I also failed to calculate brokerage scores. I only got the total scores while all roles scores are NA.

My codes show below. What did I do wrongly?

##I need the statnet package and network data to calculate brokerage.
library(statnet)
trade2014.stat <- network(as.matrix(network_edgelist[1:2], matrix.type = 'edgelist'))

print(trade2014.stat)

 Network attributes:
  vertices = 186 
  directed = TRUE 
  hyper = FALSE 
  loops = FALSE 
  multiple = FALSE 
  bipartite = FALSE 
  total edges= 22451 
    missing edges= 0 
    non-missing edges= 22451 

 Vertex attribute names: 
    vertex.names 

 Edge attribute names not shown 

trade2014.stat%e%"weight"      <- network_edgelist$weight
trade2014.stat%e%"year"      <- network_edgelist$year

trade2014.stat%v%"long_name" <- trade.nodes$statename[match(trade2014.stat%v%"vertex.names", trade.nodes$statename)]
trade2014.stat%v%"short_name" <- trade.nodes$stateabb[match(trade2014.stat%v%"vertex.names", trade.nodes$statename)]
trade2014.stat%v%"ccode" <- trade.nodes$ccode[match(trade2014.stat%v%"vertex.names", trade.nodes$statename)]
trade2014.stat%v%"continent" <- trade.nodes$continent[match(trade2014.stat%v%"vertex.names", trade.nodes$statename)]

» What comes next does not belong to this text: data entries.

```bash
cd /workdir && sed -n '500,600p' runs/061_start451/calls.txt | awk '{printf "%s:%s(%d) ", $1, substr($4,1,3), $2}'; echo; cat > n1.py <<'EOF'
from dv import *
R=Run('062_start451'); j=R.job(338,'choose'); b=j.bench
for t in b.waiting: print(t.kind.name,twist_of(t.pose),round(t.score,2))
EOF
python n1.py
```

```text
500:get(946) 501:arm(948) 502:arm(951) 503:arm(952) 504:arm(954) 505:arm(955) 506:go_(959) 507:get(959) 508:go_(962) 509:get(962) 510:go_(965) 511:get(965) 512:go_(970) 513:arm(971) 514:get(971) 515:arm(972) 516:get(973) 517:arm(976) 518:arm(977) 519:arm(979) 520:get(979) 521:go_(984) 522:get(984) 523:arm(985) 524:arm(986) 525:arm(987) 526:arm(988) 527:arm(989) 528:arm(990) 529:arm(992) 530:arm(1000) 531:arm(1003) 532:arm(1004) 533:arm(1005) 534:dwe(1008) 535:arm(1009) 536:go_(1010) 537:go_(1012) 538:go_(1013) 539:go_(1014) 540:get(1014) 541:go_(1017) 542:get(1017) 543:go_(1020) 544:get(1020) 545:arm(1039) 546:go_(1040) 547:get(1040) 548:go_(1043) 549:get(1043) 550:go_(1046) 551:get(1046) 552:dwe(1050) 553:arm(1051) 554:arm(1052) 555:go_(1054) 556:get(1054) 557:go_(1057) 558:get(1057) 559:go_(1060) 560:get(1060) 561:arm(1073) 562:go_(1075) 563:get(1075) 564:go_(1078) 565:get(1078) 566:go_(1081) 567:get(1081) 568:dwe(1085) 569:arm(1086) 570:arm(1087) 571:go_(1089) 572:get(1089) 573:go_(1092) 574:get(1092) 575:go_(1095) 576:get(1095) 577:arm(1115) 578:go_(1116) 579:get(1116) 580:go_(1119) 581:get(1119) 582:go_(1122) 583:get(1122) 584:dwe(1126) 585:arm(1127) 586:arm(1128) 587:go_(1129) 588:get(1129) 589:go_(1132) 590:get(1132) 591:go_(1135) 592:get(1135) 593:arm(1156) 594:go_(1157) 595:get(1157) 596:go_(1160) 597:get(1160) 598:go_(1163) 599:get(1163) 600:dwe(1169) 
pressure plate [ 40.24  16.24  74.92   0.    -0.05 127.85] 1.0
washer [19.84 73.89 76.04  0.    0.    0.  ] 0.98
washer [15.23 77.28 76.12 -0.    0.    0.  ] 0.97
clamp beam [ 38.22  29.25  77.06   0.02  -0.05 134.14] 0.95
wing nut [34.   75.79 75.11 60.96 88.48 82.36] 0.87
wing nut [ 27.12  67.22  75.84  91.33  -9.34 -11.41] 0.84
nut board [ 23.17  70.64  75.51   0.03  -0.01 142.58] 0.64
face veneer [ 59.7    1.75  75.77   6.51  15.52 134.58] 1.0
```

network::list.vertex.attributes(trade2014.stat)

[1] "ccode"        "continent"    "long_name"    "na"          
[5] "short_name"   "vertex.names"

trade2014.nodes$between_stat <- sna::betweenness(trade2014.stat)
trade2014.nodes$degree <- igraph::degree(trade2014.ig)
trade2014.nodes$degree_stat <- sna::degree(trade2014.stat)

brokerage_stat <- data.frame(brokerage(trade2014.stat, cl = trade2014.nodes$continent)$z.nli)
trade2014.nodes<-trade2014.nodes %>%
  mutate(broker.tot = brokerage_stat$t,
         broker.coord = brokerage_stat$w_I,
         broker.itin = brokerage_stat$w_O,
         broker.rep = brokerage_stat$b_IO,
         broker.gate = brokerage_stat$b_OI,
         broker.lia = brokerage_stat$b_O)